Depuis son arrivée à la tête de la plateforme, le multimilliardaire a envoyé des messages contradictoires sur ce qui y est autorisé ou non. Fervent défenseur d'une grande liberté d'expression - tant que les propos respectent la loi - il a rétabli des comptes auparavant bannis par le réseau social, dont celui de Donald Trump.

Mais il a aussi suspendu celui de Kanye West après la publication de plusieurs messages jugés antisémites et refusé le retour sur la plateforme du complotiste d'extrême-droite, Alex Jones.

Elon Musk a, par ailleurs, promu ces derniers jours la publication de plusieurs séries de "Twitter files", des documents internes censés illustrer des pratiques de modération discutables sous la précédente direction.

Des attaques dangereuses

Il a aussi attaqué personnellement l'ancien responsable de la sûreté de Twitter, Yoel Roth, qui a, par la suite, dû quitter son domicile pour des raisons de sécurité, selon des médias américains.

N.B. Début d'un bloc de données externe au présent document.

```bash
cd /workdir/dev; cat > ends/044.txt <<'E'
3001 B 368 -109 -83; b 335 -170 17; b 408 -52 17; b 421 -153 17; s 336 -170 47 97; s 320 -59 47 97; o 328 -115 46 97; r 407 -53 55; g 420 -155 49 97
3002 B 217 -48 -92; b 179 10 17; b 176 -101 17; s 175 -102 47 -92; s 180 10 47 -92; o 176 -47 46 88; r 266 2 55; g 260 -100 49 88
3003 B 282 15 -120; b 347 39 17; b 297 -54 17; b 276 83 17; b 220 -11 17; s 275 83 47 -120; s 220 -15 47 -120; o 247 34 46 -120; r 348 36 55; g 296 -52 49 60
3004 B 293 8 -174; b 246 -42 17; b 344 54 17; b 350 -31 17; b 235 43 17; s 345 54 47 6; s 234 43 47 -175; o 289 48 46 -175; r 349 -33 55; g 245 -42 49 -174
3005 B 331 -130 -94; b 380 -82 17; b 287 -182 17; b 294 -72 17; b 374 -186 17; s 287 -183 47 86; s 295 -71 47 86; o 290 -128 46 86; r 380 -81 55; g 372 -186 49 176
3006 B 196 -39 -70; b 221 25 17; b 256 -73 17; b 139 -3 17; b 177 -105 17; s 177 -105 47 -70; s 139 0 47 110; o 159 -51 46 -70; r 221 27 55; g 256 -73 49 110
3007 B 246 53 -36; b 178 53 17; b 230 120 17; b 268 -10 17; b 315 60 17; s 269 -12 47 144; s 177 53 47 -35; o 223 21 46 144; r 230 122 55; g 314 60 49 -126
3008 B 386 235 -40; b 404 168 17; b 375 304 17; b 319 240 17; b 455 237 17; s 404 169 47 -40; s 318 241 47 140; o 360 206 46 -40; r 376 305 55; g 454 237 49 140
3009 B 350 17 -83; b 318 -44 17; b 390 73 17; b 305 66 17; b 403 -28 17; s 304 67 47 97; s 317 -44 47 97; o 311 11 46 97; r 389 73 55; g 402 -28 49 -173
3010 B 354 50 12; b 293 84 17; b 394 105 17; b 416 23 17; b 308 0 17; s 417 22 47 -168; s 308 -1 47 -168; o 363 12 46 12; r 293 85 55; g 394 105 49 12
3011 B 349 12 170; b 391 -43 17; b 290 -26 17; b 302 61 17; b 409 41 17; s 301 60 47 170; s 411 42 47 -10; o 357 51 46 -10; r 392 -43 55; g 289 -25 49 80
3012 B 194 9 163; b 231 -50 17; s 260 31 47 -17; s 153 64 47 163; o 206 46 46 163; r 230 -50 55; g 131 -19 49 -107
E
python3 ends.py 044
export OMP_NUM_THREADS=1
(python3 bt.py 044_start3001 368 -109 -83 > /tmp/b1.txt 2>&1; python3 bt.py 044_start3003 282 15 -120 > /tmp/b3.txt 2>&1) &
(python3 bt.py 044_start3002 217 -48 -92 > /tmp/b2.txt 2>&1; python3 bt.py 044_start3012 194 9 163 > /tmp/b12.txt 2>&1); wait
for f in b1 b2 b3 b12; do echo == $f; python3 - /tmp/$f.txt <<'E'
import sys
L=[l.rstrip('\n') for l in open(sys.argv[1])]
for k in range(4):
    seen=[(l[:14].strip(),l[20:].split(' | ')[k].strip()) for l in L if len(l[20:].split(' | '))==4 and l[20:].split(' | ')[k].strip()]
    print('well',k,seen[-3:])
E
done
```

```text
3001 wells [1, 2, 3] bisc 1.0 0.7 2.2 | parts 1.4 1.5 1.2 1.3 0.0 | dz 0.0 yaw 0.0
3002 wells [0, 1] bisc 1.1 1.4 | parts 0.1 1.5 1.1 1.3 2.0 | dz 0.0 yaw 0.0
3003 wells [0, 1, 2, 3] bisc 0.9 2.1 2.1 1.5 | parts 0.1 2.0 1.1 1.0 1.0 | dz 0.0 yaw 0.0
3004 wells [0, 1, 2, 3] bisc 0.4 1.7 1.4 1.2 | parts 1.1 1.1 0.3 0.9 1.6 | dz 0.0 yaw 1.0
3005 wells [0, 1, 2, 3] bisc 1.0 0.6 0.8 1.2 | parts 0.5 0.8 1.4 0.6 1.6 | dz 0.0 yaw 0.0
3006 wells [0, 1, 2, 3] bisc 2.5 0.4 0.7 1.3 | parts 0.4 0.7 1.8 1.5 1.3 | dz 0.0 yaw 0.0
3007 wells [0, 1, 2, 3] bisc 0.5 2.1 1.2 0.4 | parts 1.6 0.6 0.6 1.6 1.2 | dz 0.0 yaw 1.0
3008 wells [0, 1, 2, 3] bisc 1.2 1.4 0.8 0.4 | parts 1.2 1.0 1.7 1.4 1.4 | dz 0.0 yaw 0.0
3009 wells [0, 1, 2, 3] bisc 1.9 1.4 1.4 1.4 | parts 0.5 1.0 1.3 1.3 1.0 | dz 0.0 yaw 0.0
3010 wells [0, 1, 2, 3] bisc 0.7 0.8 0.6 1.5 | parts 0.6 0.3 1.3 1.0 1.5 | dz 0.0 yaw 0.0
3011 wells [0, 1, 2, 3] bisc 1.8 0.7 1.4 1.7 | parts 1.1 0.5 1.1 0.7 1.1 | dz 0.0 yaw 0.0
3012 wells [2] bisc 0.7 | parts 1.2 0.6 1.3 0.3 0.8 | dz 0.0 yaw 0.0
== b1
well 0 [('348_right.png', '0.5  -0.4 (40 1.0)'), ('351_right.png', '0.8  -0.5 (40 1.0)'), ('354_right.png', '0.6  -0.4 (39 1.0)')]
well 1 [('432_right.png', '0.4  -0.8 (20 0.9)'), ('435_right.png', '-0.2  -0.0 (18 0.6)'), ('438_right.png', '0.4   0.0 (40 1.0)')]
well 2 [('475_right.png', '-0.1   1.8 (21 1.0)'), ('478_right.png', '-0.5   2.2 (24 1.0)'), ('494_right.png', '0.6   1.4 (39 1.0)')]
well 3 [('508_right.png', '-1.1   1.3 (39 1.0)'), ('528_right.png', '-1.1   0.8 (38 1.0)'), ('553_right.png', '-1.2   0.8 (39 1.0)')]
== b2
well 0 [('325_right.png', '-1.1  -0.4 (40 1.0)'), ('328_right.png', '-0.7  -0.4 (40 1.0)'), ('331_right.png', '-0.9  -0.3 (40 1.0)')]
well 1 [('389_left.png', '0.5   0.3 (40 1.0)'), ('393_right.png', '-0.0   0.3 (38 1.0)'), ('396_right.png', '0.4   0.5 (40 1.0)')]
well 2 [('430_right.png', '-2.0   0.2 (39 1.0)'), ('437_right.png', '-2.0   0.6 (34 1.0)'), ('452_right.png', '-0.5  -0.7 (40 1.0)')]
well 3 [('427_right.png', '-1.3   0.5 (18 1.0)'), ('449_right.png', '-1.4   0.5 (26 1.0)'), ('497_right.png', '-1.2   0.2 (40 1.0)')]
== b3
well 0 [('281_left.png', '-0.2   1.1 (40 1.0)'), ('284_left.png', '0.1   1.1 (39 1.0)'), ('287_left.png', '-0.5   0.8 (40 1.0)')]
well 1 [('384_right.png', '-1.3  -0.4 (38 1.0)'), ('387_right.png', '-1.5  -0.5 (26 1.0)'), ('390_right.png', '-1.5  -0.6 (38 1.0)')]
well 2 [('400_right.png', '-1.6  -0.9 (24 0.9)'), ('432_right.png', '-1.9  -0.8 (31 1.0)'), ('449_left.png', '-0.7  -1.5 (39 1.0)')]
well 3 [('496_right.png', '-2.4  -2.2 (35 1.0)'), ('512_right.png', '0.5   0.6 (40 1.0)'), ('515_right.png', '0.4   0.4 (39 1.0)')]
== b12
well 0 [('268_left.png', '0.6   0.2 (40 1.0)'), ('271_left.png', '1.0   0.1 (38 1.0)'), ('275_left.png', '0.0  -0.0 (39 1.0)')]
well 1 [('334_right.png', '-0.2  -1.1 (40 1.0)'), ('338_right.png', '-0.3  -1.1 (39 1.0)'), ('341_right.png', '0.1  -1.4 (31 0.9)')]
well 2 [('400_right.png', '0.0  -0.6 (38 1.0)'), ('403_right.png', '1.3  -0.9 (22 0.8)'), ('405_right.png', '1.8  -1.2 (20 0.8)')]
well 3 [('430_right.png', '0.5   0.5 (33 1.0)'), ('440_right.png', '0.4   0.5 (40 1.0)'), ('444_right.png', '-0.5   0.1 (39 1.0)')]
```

Le co-fondateur et ex-patron de la plateforme, Jack Dorsey, a pris publiquement, mardi, la défense de ses anciens collègues, estimant dans un message que les attaques à leur encontre "peuvent être dangereuses et ne règlent rien".

Il a aussi défendu l'idée que "seul l'auteur originel d'un contenu devrait pouvoir le supprimer" et que la modération ne devrait pas être faite via un "système centralisé" mais effectuée par des algorithmes conçus par le grand public.